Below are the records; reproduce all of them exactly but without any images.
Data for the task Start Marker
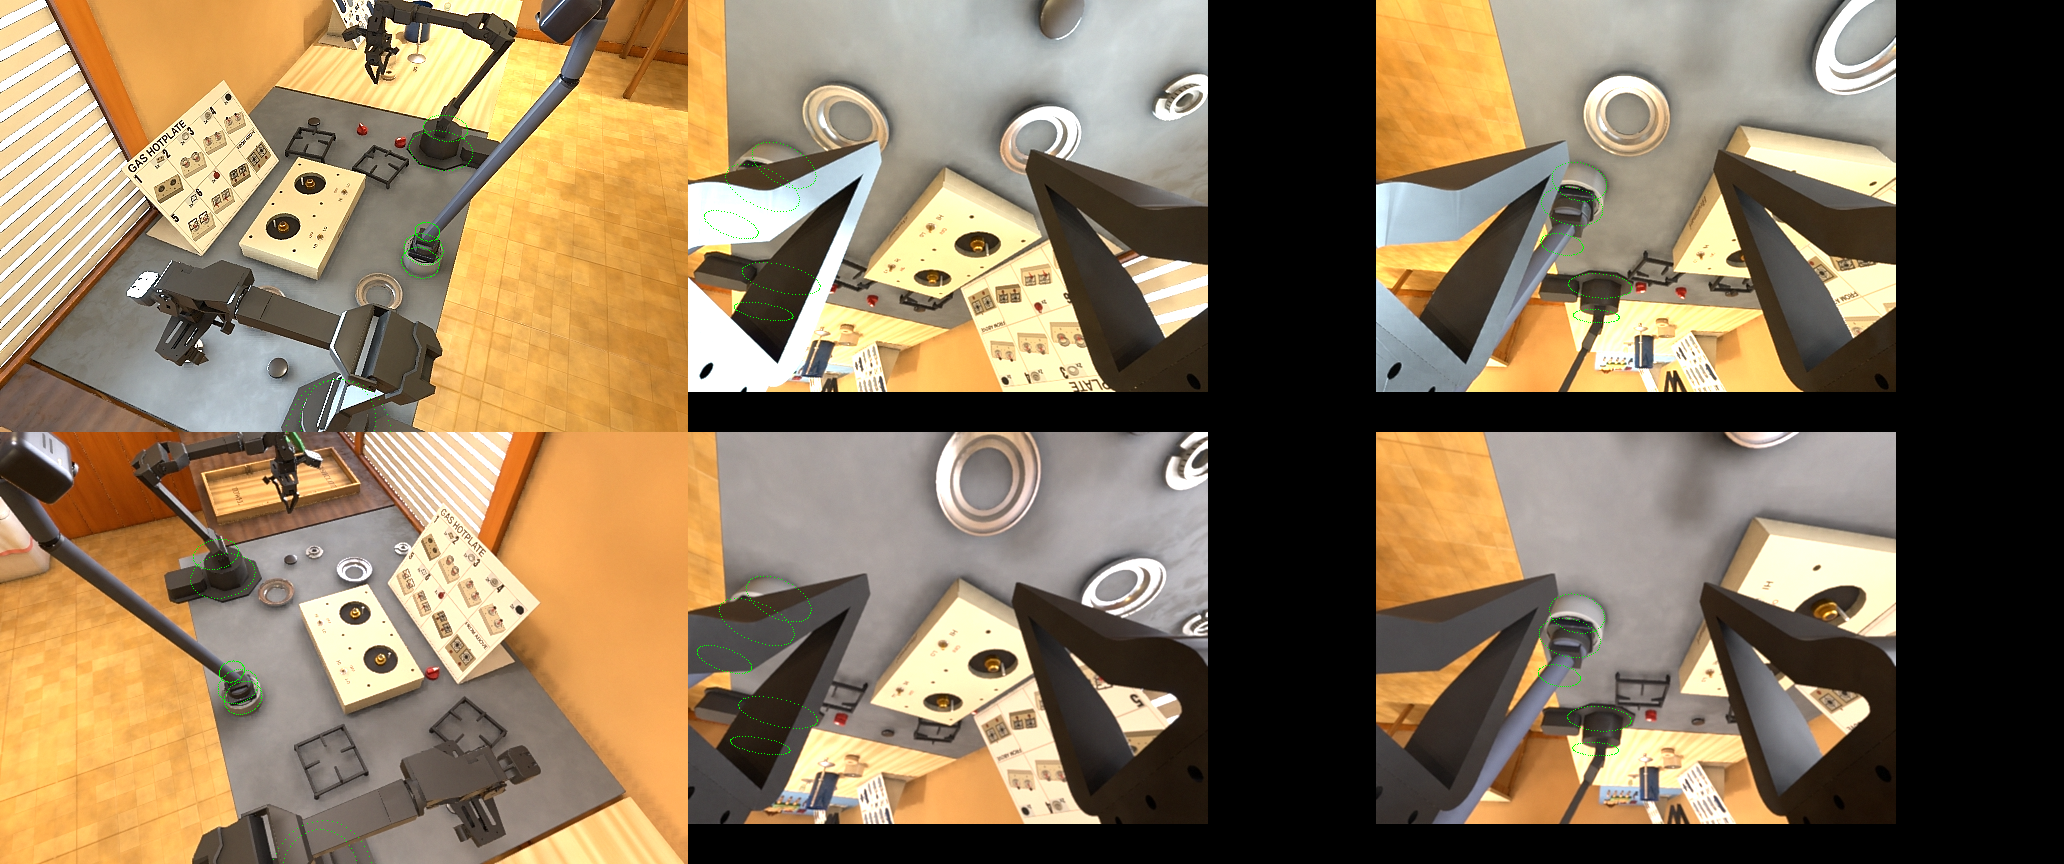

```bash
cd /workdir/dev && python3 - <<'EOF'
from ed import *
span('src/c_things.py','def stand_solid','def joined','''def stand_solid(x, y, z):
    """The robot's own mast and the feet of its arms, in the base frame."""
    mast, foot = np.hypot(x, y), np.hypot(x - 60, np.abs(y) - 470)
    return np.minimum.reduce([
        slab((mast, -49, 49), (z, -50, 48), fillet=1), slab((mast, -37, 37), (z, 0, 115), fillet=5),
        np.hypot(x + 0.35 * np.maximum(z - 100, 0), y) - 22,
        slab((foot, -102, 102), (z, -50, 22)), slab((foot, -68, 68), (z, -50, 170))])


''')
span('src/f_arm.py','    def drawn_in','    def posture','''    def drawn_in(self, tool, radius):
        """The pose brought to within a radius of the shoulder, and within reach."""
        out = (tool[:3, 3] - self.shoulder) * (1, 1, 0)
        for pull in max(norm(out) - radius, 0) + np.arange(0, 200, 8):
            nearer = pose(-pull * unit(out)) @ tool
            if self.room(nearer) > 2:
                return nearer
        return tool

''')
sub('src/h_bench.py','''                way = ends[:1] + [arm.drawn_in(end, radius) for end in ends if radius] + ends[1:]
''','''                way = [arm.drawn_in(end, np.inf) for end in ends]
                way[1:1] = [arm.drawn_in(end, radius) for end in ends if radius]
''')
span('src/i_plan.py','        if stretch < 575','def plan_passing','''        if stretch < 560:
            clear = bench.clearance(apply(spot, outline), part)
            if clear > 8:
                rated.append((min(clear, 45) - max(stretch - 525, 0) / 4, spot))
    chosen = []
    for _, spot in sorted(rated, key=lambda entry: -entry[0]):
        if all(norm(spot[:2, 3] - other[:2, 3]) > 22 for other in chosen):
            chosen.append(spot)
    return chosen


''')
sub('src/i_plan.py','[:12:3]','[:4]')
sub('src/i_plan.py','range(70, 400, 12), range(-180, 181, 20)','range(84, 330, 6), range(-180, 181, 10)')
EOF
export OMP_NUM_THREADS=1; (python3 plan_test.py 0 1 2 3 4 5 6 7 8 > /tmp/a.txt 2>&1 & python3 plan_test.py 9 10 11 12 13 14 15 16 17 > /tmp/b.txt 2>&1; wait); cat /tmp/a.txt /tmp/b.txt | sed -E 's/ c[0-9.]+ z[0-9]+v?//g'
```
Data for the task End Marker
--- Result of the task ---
```bash
cd /workdir/dev && python3 - <<'EOF'
from ed import *
span('src/c_things.py','def stand_solid','def joined','''def stand_solid(x, y, z):
    """The robot's own mast and the feet of its arms, in the base frame."""
    mast, foot = np.hypot(x, y), np.hypot(x - 60, np.abs(y) - 470)
    return np.minimum.reduce([
        slab((mast, -49, 49), (z, -50, 48), fillet=1), slab((mast, -37, 37), (z, 0, 115), fillet=5),
        np.hypot(x + 0.35 * np.maximum(z - 100, 0), y) - 22,
        slab((foot, -102, 102), (z, -50, 22)), slab((foot, -68, 68), (z, -50, 170))])


''')
span('src/f_arm.py','    def drawn_in','    def posture','''    def drawn_in(self, tool, radius):
        """The pose brought to within a radius of the shoulder, and within reach."""
        out = (tool[:3, 3] - self.shoulder) * (1, 1, 0)
        for pull in max(norm(out) - radius, 0) + np.arange(0, 200, 8):
            nearer = pose(-pull * unit(out)) @ tool
            if self.room(nearer) > 2:
                return nearer
        return tool

''')
sub('src/h_bench.py','''                way = ends[:1] + [arm.drawn_in(end, radius) for end in ends if radius] + ends[1:]
''','''                way = [arm.drawn_in(end, np.inf) for end in ends]
                way[1:1] = [arm.drawn_in(end, radius) for end in ends if radius]
''')
span('src/i_plan.py','        if stretch < 575','def plan_passing','''        if stretch < 560:
            clear = bench.clearance(apply(spot, outline), part)
            if clear > 8:
                rated.append((min(clear, 45) - max(stretch - 525, 0) / 4, spot))
    chosen = []
    for _, spot in sorted(rated, key=lambda entry: -entry[0]):
        if all(norm(spot[:2, 3] - other[:2, 3]) > 22 for other in chosen):
            chosen.append(spot)
    return chosen


''')
sub('src/i_plan.py','[:12:3]','[:4]')
sub('src/i_plan.py','range(70, 400, 12), range(-180, 181, 20)','range(84, 330, 6), range(-180, 181, 10)')
EOF
export OMP_NUM_THREADS=1; (python3 plan_test.py 0 1 2 3 4 5 6 7 8 > /tmp/a.txt 2>&1 & python3 plan_test.py 9 10 11 12 13 14 15 16 17 > /tmp/b.txt 2>&1; wait); cat /tmp/a.txt /tmp/b.txt | sed -E 's/ c[0-9.]+ z[0-9]+v?//g'
```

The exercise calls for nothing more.